GASOLINE PRICES are down across the country, and they might stay relatively low for a while, which means that Americans will feel less constrained about using the nation’s roads. But the way Congress approaches building and maintaining those roads remains one of Washington’s great examples of congressional dysfunction, an inadvertent policy of near-delinquent federal behavior that regularly jolts transportation officials and construction companies across the country into unneeded anxiety. Even in this age of partisanship, prominent members of both parties agree that they should be able to work out a better system. It’s about time that happened.
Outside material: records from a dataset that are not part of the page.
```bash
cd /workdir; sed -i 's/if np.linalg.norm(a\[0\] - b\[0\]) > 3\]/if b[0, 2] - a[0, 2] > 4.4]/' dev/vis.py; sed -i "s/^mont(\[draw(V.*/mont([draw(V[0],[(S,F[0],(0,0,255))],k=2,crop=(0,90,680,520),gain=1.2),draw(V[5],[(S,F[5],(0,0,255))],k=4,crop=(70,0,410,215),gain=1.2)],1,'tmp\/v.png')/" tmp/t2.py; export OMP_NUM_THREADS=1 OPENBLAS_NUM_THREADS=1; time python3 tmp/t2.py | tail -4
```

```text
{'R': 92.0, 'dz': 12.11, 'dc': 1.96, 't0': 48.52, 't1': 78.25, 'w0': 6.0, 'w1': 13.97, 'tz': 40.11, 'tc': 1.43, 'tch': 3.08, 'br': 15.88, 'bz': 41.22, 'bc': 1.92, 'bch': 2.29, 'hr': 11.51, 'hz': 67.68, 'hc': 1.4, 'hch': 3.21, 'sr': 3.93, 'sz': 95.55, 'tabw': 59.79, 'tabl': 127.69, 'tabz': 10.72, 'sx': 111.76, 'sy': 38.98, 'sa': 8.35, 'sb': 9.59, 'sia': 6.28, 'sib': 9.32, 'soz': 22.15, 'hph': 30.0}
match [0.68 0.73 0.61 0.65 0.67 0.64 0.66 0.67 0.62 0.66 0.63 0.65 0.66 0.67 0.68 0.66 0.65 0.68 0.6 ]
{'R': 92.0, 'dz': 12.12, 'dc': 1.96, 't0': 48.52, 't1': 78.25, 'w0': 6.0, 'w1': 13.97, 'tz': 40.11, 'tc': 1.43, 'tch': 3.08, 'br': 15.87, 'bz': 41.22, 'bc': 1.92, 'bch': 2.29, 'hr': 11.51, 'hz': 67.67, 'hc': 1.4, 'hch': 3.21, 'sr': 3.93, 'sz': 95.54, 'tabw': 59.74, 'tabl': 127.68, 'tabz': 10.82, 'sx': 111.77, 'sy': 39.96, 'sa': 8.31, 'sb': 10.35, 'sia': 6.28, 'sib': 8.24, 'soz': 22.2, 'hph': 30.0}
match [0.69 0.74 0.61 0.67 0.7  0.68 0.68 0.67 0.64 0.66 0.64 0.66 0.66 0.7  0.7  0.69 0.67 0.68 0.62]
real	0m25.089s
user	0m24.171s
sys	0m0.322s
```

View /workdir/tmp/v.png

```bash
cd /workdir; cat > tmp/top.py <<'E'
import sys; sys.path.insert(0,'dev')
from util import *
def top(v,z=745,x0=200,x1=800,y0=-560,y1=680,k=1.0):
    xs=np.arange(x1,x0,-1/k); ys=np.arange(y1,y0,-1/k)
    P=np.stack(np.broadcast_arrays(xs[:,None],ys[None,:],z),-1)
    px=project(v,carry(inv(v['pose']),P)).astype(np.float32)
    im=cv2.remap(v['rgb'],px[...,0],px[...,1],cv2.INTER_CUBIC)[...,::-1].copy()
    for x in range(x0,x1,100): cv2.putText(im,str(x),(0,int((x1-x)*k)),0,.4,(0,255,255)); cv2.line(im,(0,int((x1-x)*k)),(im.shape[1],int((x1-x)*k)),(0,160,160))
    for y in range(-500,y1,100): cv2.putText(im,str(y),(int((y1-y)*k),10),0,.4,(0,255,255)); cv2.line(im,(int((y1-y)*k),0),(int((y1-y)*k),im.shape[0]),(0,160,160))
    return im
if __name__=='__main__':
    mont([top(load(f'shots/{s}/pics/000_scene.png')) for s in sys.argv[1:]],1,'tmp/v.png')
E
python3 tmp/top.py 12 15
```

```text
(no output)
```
For years, Congress has faced funding shortfall after funding shortfall in the federal transportation budget, creating the sort of uncertainty that discourages long-term plans. Each time, instead of fixing the problem, lawmakers have pushed it off with temporary, patched-together budget gimmicks. The most recent patch will run out next spring. But Congress can’t just sit back and watch the clock tick away. Unsurprisingly, that strategy has yielded only more last-minute gimmicks. Once and for all, lawmakers should fix the underlying problem and put the nation’s Highway Trust Fund on sure footing.
House Speaker John A. Boehner (R-Ohio) said this week that transportation funding is one of a couple of issues on which Republicans and President Obama can deal. In the Senate, a bipartisan group including Barbara Boxer (D-Calif.), Thomas R. Carper (D-Del.) and Bob Corker (R-Tenn.) continues to push a serious reform proposal, hoping that lawmakers will get to it as early as Congress’s lame-duck session several weeks from now.
The plan is a good one. The underlying problem is that gas tax revenue, the foundation of the federal Highway Trust Fund, is no longer sufficient to finance the nation’s roads and rails. That’s in part because Congress hasn’t raised the tax since 1993. The Senate bill would do so in two steps, then index the tax to inflation, a long-term plan lawmakers should have adopted years ago.
Of course, the dynamics in Congress aren’t quite as simple as this obvious, off-the-shelf policy solution. Many lawmakers may still shy away as they have before, betting that taxing gasoline is bad politics, no matter how much — or how little — people are paying at the pump. Many Republicans also want to wait for a while before taking on the problem, pushing the debate deep into next year. That may be because they want time to enact a corporate tax reform that would generate a one-time windfall for the government, then use that to shore up the Highway Trust Fund for a few more years. Rep. Paul Ryan (R-Wis.) lauded that idea on Fox Business Network this week. Mr. Obama endorsed it this year.
That strategy would be better than some of the gimmicks Congress has used, mostly because it would last for a while and allow for longer-term infrastructure planning. But it would still be a one-time patch. Instead of waiting longer to pass unimpressive reform, Congress should make the rational policy change — fixing the gas tax — as soon as it gets back from the campaign trail.